Since its early days MPEG had Subgroups and, within it, Units addressing specific areas who are typically temporary, but can also be permanent. Today MPEG can claim to have a flat organisation whose elementary Units belong to specific Subgroups and carry out work for a particular standard interacting with other units under the supervision the Technical Coordination made up of Convenor and Subgroup Chairs. This is represented in Figure 3 where the letter before the Unit indicates the Subgroup the Unit belongs to.

Figure 3 – The flat MPEG organisation

This organisation is functional to the development of the highly integrated MPEG standards.

Conclusion: an organisational chart is typically viewed the sexy part of a company. In MPEG it is not necessarily the most important one.

Charge #4: MPEG does not collaborate with JPEG

Prosecutor: a sizeable part of MPEG deals with (moving) pictures and JPEG deals with (static) pictures. There are a lot of technical commonalities, still the two groups do not collaborate.

Attorney: Collaboration and brotherhood are nice words. Both, however, have to be put in a concrete setting to give them a practical meaning. Here I will only talk about the former.

The word collaboration can be easily applied to a group of researchers belonging to different organisations when they write a paper where each author brings different contributions.

The raison d’être of a standards committee is, well, … making standards. Therefore, “collaboration between two standards committees” can only be invoked when there is a need for a standard serving the constituencies of both committees. MPEG serves the industries engaged in the “distribution of moving pictures and audio on broadcast, broadband, mobile and physical media” while JPEG serves the industries engaged in “digital photography and distribution of still image sequences”. There is little intersection between the two as I am going to explain.

MPEG and JPEG may very well share some technologies, but the needs of their constituencies are different. For instance, JPEG is close to approving the FDIS of a standard for compression of light field images because its industries feel that they are ready to implement such a standard.

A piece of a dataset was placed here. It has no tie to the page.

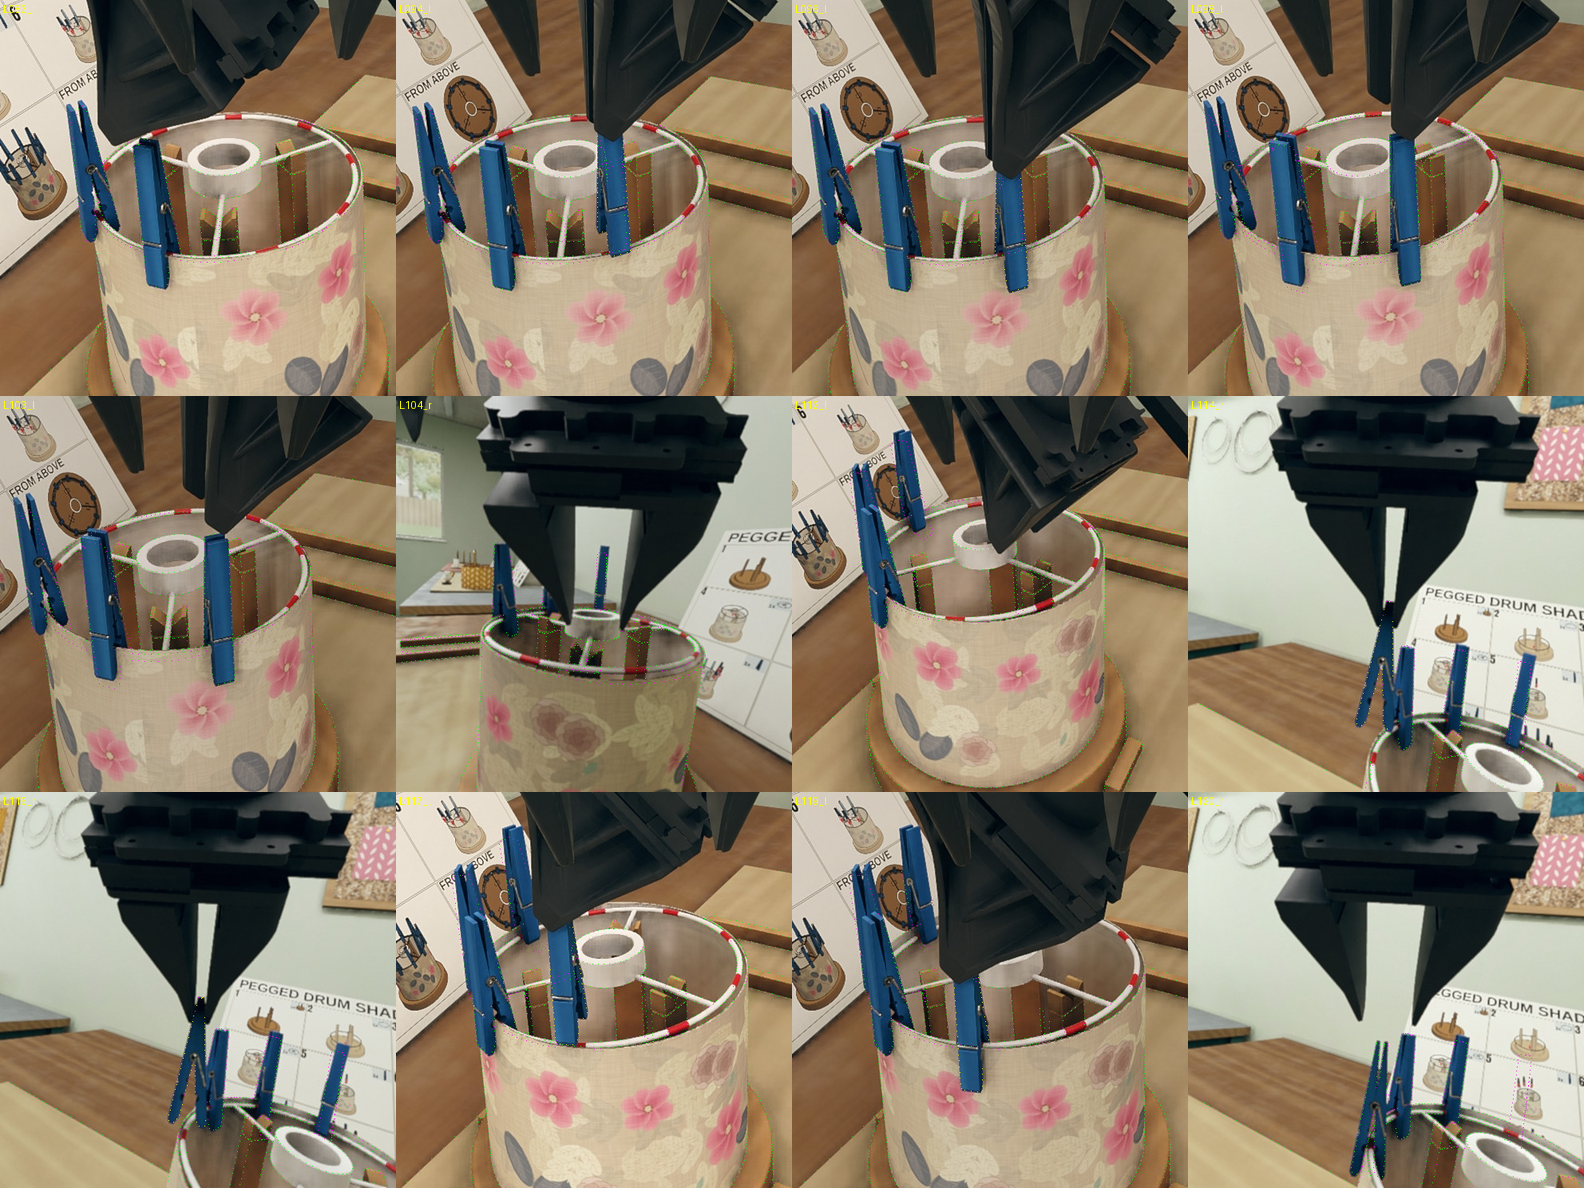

On the other hand MPEG is just carrying out an exploration on dynamic light fields, because its industries are nowhere ready to do the same. If and when MPEG will develop a standard for dynamic light fields, it will most likely use a different capture format (JPEG has used plenoptic 1 in its standard and MPEG is using plenoptic 2 in its exploration). Therefore, little if anything of what has been developed by JPEG for its light field image compression standards, will be used by MPEG.

This is not a new story. In all 6 generations of MPEG moving picture coding standards no need or significant benefit has ever been found that justifies the adoption of a JPEG standard as the still picture coding mode of an MPEG standard. This assessment holds also for point clouds and, as said above, is expected to hold for other digital moving picture representation technologies such as light fields.

On the other hand MPEG has developed the ISO Base Media File Format (ISOBMFF), a standard used also by several non-ISO bodies such as 3GPP and AOM. Collaboration has happened because JPEG, too, is using ISOBMFF for its standards.

Collaboration need not be the exception. It is an undertaking to reach a common goal – when it exists. Otherwise it is just a way to further knowledge. This is certainly a useful thing, but not if it is done within a standards committee, because it becomes a distraction.

Collaboration is important and if it is to happen successfully, the following steps are needed:

  • Verify the joint industrial interest in the common project
  • Define requirements of the potential common standard
  • Draft the Terms of Reference for joint effort
  • Agree on
    • Work plan and timeline of the joint effort
    • Who lead(s) the work: just one or one from each committee
    • Independent or collocated meetings with either parent committee
    • Which committee provides the secretariat
    • How ballot comments are resolved

Conclusion: collaboration must be done for what it means ethymologically – doing work together.

Conclusions

The prosecutor and the defence attorney have made their pleas. Now it is for the jury to reach a verdict.